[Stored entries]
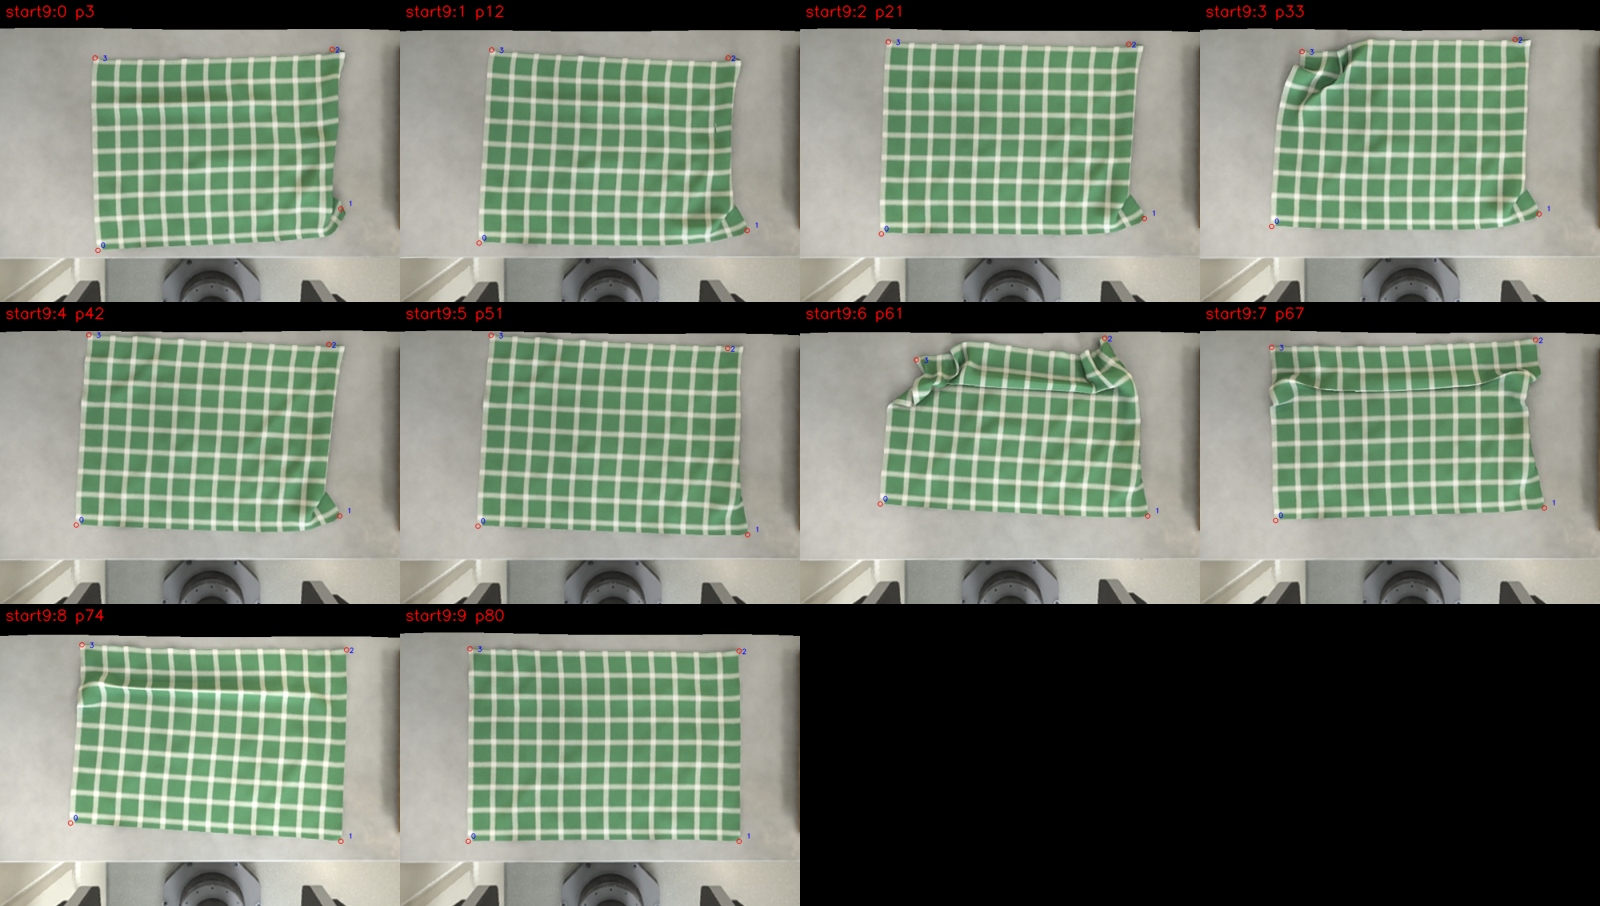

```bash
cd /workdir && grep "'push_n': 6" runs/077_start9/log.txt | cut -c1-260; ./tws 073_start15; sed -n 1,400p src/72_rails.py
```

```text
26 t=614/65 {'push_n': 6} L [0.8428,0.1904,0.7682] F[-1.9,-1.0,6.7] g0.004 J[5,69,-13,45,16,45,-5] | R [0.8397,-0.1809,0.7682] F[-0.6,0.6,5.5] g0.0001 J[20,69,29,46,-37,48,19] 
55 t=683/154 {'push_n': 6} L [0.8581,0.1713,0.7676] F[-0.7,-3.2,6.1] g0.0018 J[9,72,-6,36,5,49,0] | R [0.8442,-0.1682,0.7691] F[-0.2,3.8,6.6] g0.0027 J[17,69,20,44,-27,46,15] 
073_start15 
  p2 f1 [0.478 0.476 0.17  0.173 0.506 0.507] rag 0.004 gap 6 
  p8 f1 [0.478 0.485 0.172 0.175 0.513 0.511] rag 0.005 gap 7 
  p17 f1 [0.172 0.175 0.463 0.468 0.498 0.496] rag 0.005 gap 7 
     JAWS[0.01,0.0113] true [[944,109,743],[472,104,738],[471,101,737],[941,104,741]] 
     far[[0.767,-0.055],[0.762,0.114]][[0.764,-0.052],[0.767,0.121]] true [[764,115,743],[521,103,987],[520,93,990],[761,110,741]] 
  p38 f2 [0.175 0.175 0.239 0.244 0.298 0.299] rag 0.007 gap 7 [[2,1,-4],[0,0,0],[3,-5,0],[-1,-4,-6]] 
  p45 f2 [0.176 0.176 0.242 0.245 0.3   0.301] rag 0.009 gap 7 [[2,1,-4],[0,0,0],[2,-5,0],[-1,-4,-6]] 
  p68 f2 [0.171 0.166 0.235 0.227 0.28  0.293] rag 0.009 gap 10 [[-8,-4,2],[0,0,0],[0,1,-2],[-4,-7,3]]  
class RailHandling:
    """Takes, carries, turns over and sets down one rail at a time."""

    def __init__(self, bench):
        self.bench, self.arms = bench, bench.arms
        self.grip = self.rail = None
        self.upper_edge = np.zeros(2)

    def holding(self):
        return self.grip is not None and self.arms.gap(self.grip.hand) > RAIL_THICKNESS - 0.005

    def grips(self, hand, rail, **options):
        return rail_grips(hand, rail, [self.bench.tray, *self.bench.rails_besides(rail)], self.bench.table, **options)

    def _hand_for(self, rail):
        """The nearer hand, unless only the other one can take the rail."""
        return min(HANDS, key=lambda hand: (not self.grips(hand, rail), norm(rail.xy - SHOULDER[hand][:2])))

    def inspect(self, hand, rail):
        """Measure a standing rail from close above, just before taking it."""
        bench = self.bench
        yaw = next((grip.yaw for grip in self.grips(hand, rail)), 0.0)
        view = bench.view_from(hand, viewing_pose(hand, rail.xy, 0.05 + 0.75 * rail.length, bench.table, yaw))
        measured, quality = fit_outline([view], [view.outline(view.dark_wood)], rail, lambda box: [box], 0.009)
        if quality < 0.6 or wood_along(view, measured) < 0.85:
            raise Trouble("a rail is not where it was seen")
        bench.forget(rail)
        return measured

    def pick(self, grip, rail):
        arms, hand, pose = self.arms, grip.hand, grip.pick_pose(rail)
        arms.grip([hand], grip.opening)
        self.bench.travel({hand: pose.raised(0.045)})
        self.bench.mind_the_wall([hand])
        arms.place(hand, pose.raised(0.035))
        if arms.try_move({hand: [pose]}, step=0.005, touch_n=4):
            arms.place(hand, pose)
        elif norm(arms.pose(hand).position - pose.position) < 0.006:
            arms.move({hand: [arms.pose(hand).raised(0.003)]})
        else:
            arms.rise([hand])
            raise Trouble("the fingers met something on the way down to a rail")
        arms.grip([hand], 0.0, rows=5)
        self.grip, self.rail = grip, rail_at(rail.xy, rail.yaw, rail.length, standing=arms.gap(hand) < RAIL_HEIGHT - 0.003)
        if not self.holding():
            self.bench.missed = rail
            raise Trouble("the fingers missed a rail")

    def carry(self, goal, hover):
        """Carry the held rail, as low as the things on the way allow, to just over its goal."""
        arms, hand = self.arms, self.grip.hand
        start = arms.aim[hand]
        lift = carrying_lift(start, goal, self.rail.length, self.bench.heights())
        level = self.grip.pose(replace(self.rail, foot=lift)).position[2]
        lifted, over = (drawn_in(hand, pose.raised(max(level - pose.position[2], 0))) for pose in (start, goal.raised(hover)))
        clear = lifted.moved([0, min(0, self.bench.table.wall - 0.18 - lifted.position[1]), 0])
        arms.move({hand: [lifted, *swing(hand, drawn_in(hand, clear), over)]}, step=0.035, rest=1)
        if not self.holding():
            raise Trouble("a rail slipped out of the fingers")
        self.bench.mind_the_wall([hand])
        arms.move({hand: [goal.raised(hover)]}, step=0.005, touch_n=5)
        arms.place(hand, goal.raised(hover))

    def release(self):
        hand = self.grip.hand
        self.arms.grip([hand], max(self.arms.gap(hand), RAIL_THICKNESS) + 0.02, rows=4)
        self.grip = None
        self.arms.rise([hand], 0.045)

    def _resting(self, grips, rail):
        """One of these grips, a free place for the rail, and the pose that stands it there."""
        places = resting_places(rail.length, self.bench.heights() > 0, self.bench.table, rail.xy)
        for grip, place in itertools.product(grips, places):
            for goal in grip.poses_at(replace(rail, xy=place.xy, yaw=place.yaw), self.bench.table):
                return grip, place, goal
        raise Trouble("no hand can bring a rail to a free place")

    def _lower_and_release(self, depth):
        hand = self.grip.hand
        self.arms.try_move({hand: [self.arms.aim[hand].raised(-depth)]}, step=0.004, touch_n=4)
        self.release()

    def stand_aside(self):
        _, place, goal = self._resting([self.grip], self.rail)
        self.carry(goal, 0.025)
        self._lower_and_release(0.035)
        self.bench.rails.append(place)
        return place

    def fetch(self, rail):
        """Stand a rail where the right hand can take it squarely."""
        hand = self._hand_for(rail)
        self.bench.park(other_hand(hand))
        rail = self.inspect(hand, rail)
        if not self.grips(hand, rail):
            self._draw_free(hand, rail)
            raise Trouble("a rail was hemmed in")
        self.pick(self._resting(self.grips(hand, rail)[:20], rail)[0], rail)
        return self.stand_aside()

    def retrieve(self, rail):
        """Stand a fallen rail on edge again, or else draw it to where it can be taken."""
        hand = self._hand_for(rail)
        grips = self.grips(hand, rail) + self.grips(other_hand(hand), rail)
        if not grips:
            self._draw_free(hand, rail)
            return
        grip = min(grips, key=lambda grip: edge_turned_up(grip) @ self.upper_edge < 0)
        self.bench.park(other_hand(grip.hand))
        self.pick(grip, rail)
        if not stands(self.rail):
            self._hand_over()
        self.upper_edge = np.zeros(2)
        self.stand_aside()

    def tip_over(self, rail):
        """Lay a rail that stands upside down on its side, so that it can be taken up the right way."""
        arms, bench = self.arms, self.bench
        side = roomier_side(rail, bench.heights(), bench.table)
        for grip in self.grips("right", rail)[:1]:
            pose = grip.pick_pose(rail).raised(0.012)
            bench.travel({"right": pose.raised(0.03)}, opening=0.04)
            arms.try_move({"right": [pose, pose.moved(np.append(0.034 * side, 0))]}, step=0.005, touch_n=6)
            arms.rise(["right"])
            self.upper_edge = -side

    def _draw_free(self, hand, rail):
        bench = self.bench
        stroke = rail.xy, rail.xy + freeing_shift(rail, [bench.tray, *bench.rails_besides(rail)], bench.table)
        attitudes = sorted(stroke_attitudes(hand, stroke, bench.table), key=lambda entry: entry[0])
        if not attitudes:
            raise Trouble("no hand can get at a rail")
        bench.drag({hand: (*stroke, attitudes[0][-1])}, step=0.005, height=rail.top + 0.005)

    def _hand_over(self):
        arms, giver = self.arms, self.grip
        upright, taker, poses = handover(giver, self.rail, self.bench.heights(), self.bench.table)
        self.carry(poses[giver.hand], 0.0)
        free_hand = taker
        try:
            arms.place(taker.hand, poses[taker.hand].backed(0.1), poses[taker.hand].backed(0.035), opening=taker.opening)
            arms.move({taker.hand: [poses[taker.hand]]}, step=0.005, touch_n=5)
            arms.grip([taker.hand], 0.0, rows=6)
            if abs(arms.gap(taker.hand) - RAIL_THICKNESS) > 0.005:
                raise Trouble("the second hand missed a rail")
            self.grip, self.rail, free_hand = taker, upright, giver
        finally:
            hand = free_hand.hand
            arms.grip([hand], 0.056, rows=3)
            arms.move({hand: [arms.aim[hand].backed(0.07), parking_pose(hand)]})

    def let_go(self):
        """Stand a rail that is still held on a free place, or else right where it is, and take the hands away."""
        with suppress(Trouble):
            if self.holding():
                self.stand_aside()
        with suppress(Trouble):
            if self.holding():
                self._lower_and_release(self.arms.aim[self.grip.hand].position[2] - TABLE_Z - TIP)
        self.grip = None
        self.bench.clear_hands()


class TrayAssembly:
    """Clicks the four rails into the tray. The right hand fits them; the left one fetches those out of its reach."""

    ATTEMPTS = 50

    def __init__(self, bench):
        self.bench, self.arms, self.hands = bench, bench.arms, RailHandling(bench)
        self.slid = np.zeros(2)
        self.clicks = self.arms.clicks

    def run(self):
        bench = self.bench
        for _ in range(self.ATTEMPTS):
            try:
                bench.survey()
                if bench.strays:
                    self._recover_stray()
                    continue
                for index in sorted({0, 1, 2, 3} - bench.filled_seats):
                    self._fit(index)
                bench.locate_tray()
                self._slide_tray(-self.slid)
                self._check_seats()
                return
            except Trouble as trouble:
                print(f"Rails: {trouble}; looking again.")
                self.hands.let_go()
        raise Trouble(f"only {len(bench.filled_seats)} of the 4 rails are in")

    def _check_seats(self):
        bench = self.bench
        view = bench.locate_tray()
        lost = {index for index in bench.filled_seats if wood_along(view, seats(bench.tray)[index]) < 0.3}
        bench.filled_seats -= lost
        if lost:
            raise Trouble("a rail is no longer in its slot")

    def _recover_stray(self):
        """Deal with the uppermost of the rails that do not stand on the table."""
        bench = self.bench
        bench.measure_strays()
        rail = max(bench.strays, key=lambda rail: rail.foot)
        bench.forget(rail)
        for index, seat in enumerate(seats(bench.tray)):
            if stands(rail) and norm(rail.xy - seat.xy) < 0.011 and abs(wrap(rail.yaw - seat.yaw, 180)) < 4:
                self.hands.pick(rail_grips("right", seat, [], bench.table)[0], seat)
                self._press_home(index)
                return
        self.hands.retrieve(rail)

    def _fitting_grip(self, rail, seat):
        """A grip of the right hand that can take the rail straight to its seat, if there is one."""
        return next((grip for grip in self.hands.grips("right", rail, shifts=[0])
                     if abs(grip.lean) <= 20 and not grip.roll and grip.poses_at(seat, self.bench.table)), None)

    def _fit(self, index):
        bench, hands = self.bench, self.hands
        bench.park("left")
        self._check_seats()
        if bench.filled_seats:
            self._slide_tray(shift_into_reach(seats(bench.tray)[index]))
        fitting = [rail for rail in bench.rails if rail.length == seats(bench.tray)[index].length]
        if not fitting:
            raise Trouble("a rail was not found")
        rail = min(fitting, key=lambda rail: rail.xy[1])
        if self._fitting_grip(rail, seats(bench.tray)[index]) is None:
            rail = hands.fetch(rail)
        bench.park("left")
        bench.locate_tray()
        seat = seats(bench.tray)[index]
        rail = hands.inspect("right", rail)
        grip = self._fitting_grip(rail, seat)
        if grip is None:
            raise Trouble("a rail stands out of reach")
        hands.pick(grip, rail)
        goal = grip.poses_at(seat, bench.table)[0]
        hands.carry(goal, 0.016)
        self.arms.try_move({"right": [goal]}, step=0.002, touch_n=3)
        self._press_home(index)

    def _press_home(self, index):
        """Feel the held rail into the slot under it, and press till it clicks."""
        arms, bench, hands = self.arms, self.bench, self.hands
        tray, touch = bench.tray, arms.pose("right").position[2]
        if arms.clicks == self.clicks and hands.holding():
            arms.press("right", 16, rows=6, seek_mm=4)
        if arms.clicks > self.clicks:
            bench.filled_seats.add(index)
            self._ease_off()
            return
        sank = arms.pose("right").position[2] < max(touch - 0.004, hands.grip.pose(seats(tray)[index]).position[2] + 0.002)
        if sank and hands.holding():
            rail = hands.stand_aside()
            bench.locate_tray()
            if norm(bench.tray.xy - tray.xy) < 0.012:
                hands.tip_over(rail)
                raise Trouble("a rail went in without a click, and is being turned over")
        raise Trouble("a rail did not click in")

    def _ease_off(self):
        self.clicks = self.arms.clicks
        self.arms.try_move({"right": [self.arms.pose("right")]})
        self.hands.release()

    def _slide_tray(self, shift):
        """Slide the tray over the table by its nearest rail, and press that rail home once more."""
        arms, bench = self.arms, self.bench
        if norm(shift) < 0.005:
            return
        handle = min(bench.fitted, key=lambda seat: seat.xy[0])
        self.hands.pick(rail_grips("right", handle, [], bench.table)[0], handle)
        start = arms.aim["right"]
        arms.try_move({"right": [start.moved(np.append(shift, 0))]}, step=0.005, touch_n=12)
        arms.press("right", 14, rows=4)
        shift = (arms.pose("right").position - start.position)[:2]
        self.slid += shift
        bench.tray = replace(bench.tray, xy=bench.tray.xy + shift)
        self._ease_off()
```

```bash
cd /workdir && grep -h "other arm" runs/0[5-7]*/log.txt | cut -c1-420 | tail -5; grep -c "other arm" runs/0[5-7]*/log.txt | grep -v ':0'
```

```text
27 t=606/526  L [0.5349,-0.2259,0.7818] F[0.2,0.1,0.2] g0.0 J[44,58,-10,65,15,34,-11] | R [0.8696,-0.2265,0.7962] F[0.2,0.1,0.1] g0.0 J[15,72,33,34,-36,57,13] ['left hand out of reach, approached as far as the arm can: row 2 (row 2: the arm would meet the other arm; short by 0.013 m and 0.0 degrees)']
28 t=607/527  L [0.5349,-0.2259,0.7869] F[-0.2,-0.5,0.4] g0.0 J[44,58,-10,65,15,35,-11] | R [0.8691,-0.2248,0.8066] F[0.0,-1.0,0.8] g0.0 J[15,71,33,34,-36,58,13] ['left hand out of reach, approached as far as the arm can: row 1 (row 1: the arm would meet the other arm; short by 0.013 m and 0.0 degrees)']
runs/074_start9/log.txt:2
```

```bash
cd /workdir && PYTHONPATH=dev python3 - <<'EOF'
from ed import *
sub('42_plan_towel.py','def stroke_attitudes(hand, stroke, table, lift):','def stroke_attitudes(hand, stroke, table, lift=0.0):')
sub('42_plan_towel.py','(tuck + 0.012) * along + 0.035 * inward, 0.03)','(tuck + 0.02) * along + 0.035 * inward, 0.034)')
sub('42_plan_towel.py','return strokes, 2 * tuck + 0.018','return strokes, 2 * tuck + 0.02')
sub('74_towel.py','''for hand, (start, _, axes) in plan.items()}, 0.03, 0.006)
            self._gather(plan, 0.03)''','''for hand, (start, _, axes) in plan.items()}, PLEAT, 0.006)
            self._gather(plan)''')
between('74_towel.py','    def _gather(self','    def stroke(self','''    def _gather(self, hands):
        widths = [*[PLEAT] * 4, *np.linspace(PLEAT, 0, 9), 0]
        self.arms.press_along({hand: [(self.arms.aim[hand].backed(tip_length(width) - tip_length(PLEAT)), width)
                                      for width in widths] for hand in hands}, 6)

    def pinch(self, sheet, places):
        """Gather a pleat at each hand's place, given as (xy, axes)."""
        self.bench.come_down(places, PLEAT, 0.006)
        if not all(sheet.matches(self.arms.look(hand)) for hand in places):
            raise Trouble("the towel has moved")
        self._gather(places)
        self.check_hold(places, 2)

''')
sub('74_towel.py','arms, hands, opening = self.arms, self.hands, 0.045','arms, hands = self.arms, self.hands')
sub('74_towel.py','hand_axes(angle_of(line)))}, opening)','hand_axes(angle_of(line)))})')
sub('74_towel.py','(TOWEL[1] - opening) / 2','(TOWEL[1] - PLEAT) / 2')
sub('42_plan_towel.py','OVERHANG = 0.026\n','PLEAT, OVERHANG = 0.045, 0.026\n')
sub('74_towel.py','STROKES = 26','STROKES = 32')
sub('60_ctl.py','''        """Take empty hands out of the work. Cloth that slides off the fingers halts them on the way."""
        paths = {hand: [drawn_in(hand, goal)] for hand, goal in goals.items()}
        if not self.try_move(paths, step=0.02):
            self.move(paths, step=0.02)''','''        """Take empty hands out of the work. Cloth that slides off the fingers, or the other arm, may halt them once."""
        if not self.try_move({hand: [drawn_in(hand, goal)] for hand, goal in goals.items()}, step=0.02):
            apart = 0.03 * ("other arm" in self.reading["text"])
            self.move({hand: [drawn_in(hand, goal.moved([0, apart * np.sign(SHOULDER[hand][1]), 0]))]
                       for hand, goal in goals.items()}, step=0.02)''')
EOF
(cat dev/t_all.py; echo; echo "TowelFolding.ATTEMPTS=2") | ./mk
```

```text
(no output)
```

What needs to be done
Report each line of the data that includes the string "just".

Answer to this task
        """Measure a standing rail from close above, just before taking it."""
        """Carry the held rail, as low as the things on the way allow, to just over its goal."""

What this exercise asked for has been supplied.